Security Deposits and Last Month's Rent
The rules on what a landlord can collect upfront vary significantly by province, and collecting an unauthorized deposit is itself a violation.
| Province | Damage Deposit Permitted | Last Month's Rent Deposit | Return Timeline |
|---|---|---|---|
| Ontario | Not permitted | Yes — maximum 1 month's rent | Applied to last month; not returned |
| British Columbia | Yes — maximum 1/2 month's rent | Yes — maximum 1/2 month's rent | 15 days after tenancy ends |
| Alberta | Yes — maximum 1 month's rent | No | 10 days (no deductions); 30 days (with itemized deductions) |
| Quebec | Not permitted | Not permitted | No deposit of any kind allowed |
| Nova Scotia | Yes — maximum 1/2 month's rent | No | 10 days after tenancy ends |
Ontario last month's rent deposit: The deposit must earn interest each year at the same rate as the rent increase guideline. At 2.5%, a $2,000 deposit earns $50 in interest per year.

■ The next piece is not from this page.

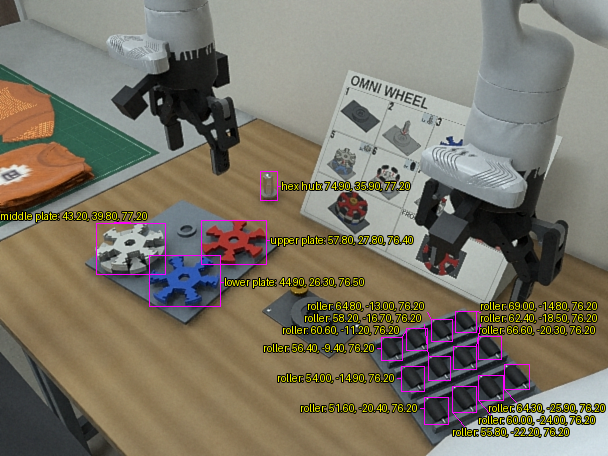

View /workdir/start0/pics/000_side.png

The landlord must either pay this interest to the tenant annually or apply it to reduce the deposit amount owed.
BC double-deposit rule: If a BC landlord fails to return the security deposit within 15 days of the tenancy ending — or within 15 days of receiving the tenant's forwarding address, whichever is later — the tenant is entitled to double the deposit amount, without having to prove any damages.
How to Dispute a Landlord Decision
If a landlord raises rent illegally, enters without notice, fails to make repairs, or serves an eviction notice, tenants have formal remedies through provincial tribunals — not the courts.
Ontario — Landlord and Tenant Board (LTB):
| Application | Purpose | Filing Fee (2026) |
|---|---|---|
| T1 | Recover money — illegal charges, rent overcharge | $53 |
| T2 | Tenant rights — illegal entry, harassment, failure to maintain | $53 |
| T6 | Maintenance — landlord failed to repair | $53 |
British Columbia — Residential Tenancy Branch:
- File a dispute resolution application online or by phone
- Hearings conducted by telephone or video
- Filing fee: $100 for most applications
Alberta — RTDRS:
- Applications filed online; hearings scheduled within 30 days in most cases
- Filing fee: $75
Quebec — Tribunal administratif du logement:
- No filing fee for tenants in most cases
- Hearings conducted in French; English services available in some regions
Document everything. Keep copies of all written notices, text messages, emails, and photos. Tribunals decide cases based on evidence — a landlord's verbal promise to fix the heat means nothing without documentation.
Lease Agreements: What to Check Before You Sign
A lease is a binding contract, and certain clauses cause the majority of disputes. These are the terms to read carefully.
- Rent amount and due date — Confirm the exact amount and whether utilities are included
- Lease term — Fixed-term (e.g., one year) vs. month-to-month. In Ontario, a fixed-term lease automatically converts to a month-to-month tenancy at the end of the term — the tenant does not have to leave
- Pets — In Ontario, a "no pets" clause in a lease is void and unenforceable (with limited exceptions for condominiums with pet restrictions in their declaration)
- Subletting — In Ontario, a tenant has the right to sublet with the landlord's consent; the landlord cannot unreasonably withhold consent
- Rent increases — A lease cannot lock in a rent increase above the guideline; any such clause is void
Ontario standard lease (Form LTB-1): If a landlord uses a different lease form that contains terms conflicting with the Residential Tenancies Act, those terms are void. The Act's protections apply regardless of what the lease says — a tenant cannot sign away their statutory rights.